— А я ходила и слушала. Это был первый год работы. Ее всегда хвалили, а тут… «Давай, говорю, мы с тобой попоем». И когда я начала с ней петь, она сразу же поняла разницу между моей интонацией и своей. «Все поняла», — говорит. И больше никогда подобного у нас не было.
— Она не была солисткой?
— Нет. Пела только в хоре. Вот, может быть, поэтому она и ушла. Были голоса посильнее и шире по диапазону. А у Майи был камерный голос. Она никогда не претендовала, никогда. А вот на вечерах хора я видела ее совсем в другом плане. Из скромной девочки она превращалась в такую актрису, такую Лолиту Торрес! Она ее очень любила и пела ее песни бесподобно.
Часто я занималась с нею у себя дома, на Неглинной, я жила в коммунальной квартире, и когда Майя приходила, ее соседи мои хорошо встречали, а это с ними не всегда бывало.
А еще на вечерах она пела русскую песню, народную — «Не велят Маше на реченьку ходить». Я еще удивлялась, как она из шаляпинского репертуара попала к ней? С большой душевностью пела. Помню, я подумала — девочка она совсем молоденькая, а чувства такие взрослые.
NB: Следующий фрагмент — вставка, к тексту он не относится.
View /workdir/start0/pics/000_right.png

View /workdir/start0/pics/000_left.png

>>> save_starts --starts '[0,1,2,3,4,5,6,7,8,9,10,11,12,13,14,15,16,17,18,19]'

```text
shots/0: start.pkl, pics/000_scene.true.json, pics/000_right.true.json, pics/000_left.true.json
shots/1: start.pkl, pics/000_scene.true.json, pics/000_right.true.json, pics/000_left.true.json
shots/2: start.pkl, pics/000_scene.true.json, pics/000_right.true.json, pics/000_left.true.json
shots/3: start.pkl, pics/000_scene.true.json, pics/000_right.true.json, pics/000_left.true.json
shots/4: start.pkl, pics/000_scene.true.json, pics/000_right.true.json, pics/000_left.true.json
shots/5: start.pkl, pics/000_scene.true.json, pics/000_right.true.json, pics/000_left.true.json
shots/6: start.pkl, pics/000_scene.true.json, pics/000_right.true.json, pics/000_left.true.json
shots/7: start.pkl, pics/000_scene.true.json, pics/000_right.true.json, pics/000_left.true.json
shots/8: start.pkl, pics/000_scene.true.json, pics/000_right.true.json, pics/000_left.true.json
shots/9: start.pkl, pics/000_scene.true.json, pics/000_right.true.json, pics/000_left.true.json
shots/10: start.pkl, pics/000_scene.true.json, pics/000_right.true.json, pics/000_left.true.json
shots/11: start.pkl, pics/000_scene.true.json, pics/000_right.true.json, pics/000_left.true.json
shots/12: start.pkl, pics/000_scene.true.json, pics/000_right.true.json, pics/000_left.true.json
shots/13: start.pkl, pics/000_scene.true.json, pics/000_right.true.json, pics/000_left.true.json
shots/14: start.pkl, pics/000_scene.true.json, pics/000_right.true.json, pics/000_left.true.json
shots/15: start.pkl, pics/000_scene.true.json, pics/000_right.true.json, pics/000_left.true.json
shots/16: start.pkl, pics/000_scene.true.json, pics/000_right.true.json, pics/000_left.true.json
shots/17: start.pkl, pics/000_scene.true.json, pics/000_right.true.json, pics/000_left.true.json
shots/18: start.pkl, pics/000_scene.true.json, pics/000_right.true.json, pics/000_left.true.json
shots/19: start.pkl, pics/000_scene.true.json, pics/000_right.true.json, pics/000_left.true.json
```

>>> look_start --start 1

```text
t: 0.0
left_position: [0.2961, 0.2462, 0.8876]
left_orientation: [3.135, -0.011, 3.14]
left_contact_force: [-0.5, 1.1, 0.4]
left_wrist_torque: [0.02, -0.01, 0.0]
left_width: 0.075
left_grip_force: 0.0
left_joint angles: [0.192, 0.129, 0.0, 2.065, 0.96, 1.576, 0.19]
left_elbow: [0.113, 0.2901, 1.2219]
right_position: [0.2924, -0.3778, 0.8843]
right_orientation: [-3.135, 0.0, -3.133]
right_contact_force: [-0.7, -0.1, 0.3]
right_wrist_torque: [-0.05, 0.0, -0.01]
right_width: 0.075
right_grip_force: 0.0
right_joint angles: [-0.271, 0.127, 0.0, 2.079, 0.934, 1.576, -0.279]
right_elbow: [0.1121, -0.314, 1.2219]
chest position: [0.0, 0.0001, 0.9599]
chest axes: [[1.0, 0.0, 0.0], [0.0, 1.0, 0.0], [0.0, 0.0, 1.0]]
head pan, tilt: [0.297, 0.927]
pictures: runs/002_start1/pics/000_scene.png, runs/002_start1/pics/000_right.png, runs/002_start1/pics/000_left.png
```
…Свою небольшую книжку воспоминаний Лобачева назвала строкой из стихотворения Вадима Шефнера — мудрого, старого и честного питерского поэта. Они приведены в ее книжке. И я понял, прочитав их, почему Елизавета Алексеевна взяла однажды книгу и начала в ней писать очерки о людях, с которыми встречалась и которых уже нет на белом свете, и почему там под номером пятьдесят семь появился очерк о Майе Кристалинской.
Глава шестая
Эпоха уходит, хлопнув дверью…
Чем дальше уходит время, тем о нем труднее писать. И вовсе не потому, что наша: память несовершенна, что целые пласты событий выветриваются из нее. Приходят новые поколения, они любопытны, это свойство молодости, но любопытны только к тому, что окружает их, и не очень — к ушедшему. И если ты старец — с колокольни тех, кому немногим более двадцати, — обремененный своим временем, в котором ты плыл, а на барометре стрелки зашкаливали на «буре», и уцелел ты чудом, — не обижайся на них и все же попытайся поделиться тайнами своего бытия, памятью своей — ведь она щедра, когда ее приводят в движение…
Тот год, когда Майя переступила порог дома на Пушечной, глядевшего на ударную постсталинскую стройку будущего «Детского мира» — здания, составившего, как ни смешно, чуть ли не ансамбль с соседней многооконной глыбой, олицетворявшей другой мир, и совсем не детский, мир лагерей и тюрем, — был первым годом «оттепели». Так назван именно пятьдесят четвертый год Ильей Эренбургом, сразу же уловившим свежесть в ветре, свистевшем над страной. С публицистической скоростью Илья Григорьевич немедленно отозвался повестью с таким названием на неожиданно закончившийся сталинский мороз. По стране морозы больше не гуляли, хрущевское сумасбродство порождало только заморозки.
«Отогревались» литература, искусство, казалось, впереди — весна, спешно вытряхивалась вся пыль, набравшаяся за зиму, и вместе с пылью уносились в небытие все эти «романы от лукавого» — эти «От всего сердца», «Кавалер Золотой Звезды», «Белая береза», «Югославская трагедия», «Счастье», надоевшие читательскому люду «флагманы» литературы второй половины сороковых.
Не отставал и театр — в пылинки превратились «Зеленая улица», «Рассвет над Москвой», «Великая сила», «Чужая тень», «Русский вопрос». (Театрам было проще — от «глубоко идейной» пьесы можно было спрятаться за широкие спины Шекспира, Чехова, Островского или уж — на худой конец — Вишневского и Тренева.) Быстро образовался вакуум, но столь же быстро стал заполняться новичками, хлынул поток их романов, стихов, пьес. В нем быстро разобралась история, уничтожив подельщину и вставив читателю и зрителю то, что ему по душе…
Казалось, что «верха» отступили…
Не тронута «оттепелью» пока еще оставалась песня. Наверное, потому, что музыка — самый консервативный вид искусства, на новации композиторы идут неохотно, семь нот — не семь страниц на пишущей машинке, их сочетание диктуется не столько мышлением, сколько чувством. А оно трудно для прочтения.